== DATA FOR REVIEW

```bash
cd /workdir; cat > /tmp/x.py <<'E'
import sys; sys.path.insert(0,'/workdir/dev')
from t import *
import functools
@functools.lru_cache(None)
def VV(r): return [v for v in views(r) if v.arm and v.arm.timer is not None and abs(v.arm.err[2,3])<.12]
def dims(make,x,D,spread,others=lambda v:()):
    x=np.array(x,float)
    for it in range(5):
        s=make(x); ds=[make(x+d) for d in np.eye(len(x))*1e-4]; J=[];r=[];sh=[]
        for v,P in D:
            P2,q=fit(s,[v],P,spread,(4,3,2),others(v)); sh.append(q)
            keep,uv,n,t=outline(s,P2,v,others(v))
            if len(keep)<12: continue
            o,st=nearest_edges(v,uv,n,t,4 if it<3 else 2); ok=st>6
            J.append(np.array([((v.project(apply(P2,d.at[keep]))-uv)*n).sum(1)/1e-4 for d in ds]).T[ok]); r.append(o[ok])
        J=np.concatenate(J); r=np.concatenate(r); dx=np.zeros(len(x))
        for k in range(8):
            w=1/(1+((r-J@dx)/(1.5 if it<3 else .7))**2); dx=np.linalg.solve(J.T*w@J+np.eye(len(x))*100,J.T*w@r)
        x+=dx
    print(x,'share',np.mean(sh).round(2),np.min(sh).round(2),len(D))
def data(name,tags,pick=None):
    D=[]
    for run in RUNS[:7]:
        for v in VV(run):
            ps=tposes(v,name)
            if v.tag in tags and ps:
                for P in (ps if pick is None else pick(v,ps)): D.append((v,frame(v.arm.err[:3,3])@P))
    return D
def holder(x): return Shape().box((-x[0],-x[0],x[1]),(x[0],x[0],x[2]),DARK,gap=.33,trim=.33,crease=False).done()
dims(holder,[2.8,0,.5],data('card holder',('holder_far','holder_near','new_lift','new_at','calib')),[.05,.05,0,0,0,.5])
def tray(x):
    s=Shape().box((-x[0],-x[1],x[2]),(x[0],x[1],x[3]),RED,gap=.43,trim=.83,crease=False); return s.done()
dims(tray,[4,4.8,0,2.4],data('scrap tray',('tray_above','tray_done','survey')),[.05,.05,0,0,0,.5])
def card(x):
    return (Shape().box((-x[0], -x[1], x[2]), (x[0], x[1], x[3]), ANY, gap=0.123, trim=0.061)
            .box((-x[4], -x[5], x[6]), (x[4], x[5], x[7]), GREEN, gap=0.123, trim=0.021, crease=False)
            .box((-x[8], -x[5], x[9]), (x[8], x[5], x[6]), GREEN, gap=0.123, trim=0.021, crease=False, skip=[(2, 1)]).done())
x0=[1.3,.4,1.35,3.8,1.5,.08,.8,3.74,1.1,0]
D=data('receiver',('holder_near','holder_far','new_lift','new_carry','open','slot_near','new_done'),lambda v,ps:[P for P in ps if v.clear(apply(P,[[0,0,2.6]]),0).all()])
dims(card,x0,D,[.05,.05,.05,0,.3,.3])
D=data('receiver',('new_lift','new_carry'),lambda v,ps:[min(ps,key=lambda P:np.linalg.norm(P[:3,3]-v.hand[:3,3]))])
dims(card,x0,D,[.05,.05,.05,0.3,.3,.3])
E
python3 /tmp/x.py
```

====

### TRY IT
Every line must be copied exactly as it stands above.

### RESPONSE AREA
```bash
cd /workdir; cat > /tmp/x.py <<'E'
import sys; sys.path.insert(0,'/workdir/dev')
from t import *
import functools
@functools.lru_cache(None)
def VV(r): return [v for v in views(r) if v.arm and v.arm.timer is not None and abs(v.arm.err[2,3])<.12]
def dims(make,x,D,spread,others=lambda v:()):
    x=np.array(x,float)
    for it in range(5):
        s=make(x); ds=[make(x+d) for d in np.eye(len(x))*1e-4]; J=[];r=[];sh=[]
        for v,P in D:
            P2,q=fit(s,[v],P,spread,(4,3,2),others(v)); sh.append(q)
            keep,uv,n,t=outline(s,P2,v,others(v))
            if len(keep)<12: continue
            o,st=nearest_edges(v,uv,n,t,4 if it<3 else 2); ok=st>6
            J.append(np.array([((v.project(apply(P2,d.at[keep]))-uv)*n).sum(1)/1e-4 for d in ds]).T[ok]); r.append(o[ok])
        J=np.concatenate(J); r=np.concatenate(r); dx=np.zeros(len(x))
        for k in range(8):
            w=1/(1+((r-J@dx)/(1.5 if it<3 else .7))**2); dx=np.linalg.solve(J.T*w@J+np.eye(len(x))*100,J.T*w@r)
        x+=dx
    print(x,'share',np.mean(sh).round(2),np.min(sh).round(2),len(D))
def data(name,tags,pick=None):
    D=[]
    for run in RUNS[:7]:
        for v in VV(run):
            ps=tposes(v,name)
            if v.tag in tags and ps:
                for P in (ps if pick is None else pick(v,ps)): D.append((v,frame(v.arm.err[:3,3])@P))
    return D
def holder(x): return Shape().box((-x[0],-x[0],x[1]),(x[0],x[0],x[2]),DARK,gap=.33,trim=.33,crease=False).done()
dims(holder,[2.8,0,.5],data('card holder',('holder_far','holder_near','new_lift','new_at','calib')),[.05,.05,0,0,0,.5])
def tray(x):
    s=Shape().box((-x[0],-x[1],x[2]),(x[0],x[1],x[3]),RED,gap=.43,trim=.83,crease=False); return s.done()
dims(tray,[4,4.8,0,2.4],data('scrap tray',('tray_above','tray_done','survey')),[.05,.05,0,0,0,.5])
def card(x):
    return (Shape().box((-x[0], -x[1], x[2]), (x[0], x[1], x[3]), ANY, gap=0.123, trim=0.061)
            .box((-x[4], -x[5], x[6]), (x[4], x[5], x[7]), GREEN, gap=0.123, trim=0.021, crease=False)
            .box((-x[8], -x[5], x[9]), (x[8], x[5], x[6]), GREEN, gap=0.123, trim=0.021, crease=False, skip=[(2, 1)]).done())
x0=[1.3,.4,1.35,3.8,1.5,.08,.8,3.74,1.1,0]
D=data('receiver',('holder_near','holder_far','new_lift','new_carry','open','slot_near','new_done'),lambda v,ps:[P for P in ps if v.clear(apply(P,[[0,0,2.6]]),0).all()])
dims(card,x0,D,[.05,.05,.05,0,.3,.3])
D=data('receiver',('new_lift','new_carry'),lambda v,ps:[min(ps,key=lambda P:np.linalg.norm(P[:3,3]-v.hand[:3,3]))])
dims(card,x0,D,[.05,.05,.05,0.3,.3,.3])
E
python3 /tmp/x.py
```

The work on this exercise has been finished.